15 de fevereiro de 2022

Todos os anos a NRF – Retail’s Big Show — apresenta em seu congresso e na feira incontáveis novidades tecnológicas. Grande parte com o objetivo de melhorar a experiência da jornada de compra dos consumidores.

São tecnologias das mais simples, como a que te ajuda a encontrar um produto específico no interior da loja, passando por gôndolas interativas, até sistemas super elaborados de realidade aumentada e gamificação. São experiências que te levam para uma outra dimensão de entretenimento, te deixando em dúvida se você está mesmo numa loja ou num parque da Disney ou Universal.

Após a surpresa e o deleite iniciais, uma pergunta acaba chegando na mente dos varejistas que visitam Nova York nessa época: “quanto custa essa brincadeira?”. Mais do que isso, é inevitável questionar o quão distante toda essa tecnologia está de se tornar uma realidade no varejo brasileiro.

Talvez, a pergunta que deveríamos estar fazendo é: “Como essa tecnologia, que melhora a experiência do cliente, vai se pagar?”. Em outras palavras, precisamos saber como alcançar o desejado ROI (retorno sobre o investimento) nestas soluções.

Independentemente se o valor é de algumas dezenas de dólares ou de milhões, investir em tecnologia tem que trazer retorno concreto. Só devemos investir em experiências que de fato vão gerar resultados no final do dia.

No varejo não há segredos, uma tecnologia só consegue trazer retorno se:

  • Gerar tráfego
  • Aumentar tíquete médio (cross seling/up selling)
  • Elevar a taxa de conversão
  • Construir fidelidade
  • Reduzir perdas de qualquer espécie

Portanto, para valer a pena, essas experiências maravilhosas precisam de alguma forma impactar positivamente em pelo menos um dos cinco tópicos listados acima. Melhor ainda se contribuir com vários deles.

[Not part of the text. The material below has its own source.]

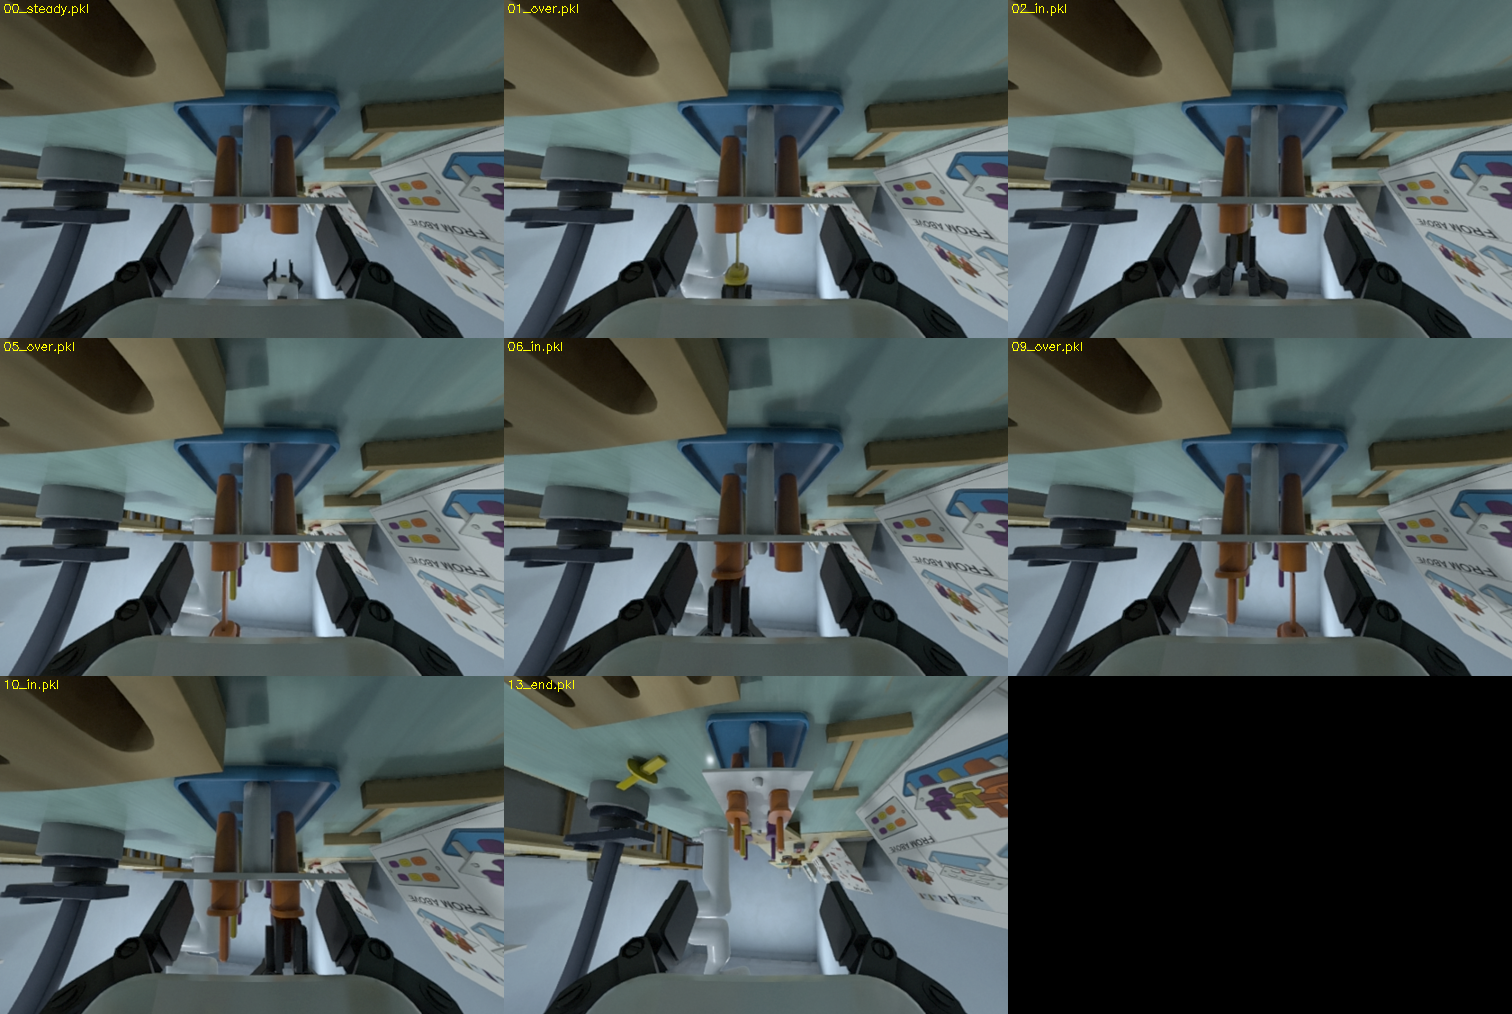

Além disso, a construção dessa experiência tem que considerar que depois de um tempo provavelmente ela será copiada ou até mesmo superada por concorrentes. Em outras palavras, os modelos não são permanentes.

Um exemplo disso é a Nike Store, que mesmo com o sucesso de suas lojas de experiência no SoHo e na 5ª Avenida em Nova York, redesenham a lançam novas experiências a cada 6 meses ou menos nesses endereços.

Outra questão importante é entender que nem todas as experiências implantadas nas flagships são viáveis para toda a rede. Por outro lado, essas lojas são grandes laboratórios, exatamente para avaliar quais tecnologias geram ROI e, dessa forma, se tornam elegíveis para rollout.

Nos próximos anos, as lojas incorporarão cada vez mais tecnologia para tornar a experiência de consumo mais agradável, divertida e sem fricção, o que vai exigir ainda mais dos gestores analisar o retorno desses investimentos.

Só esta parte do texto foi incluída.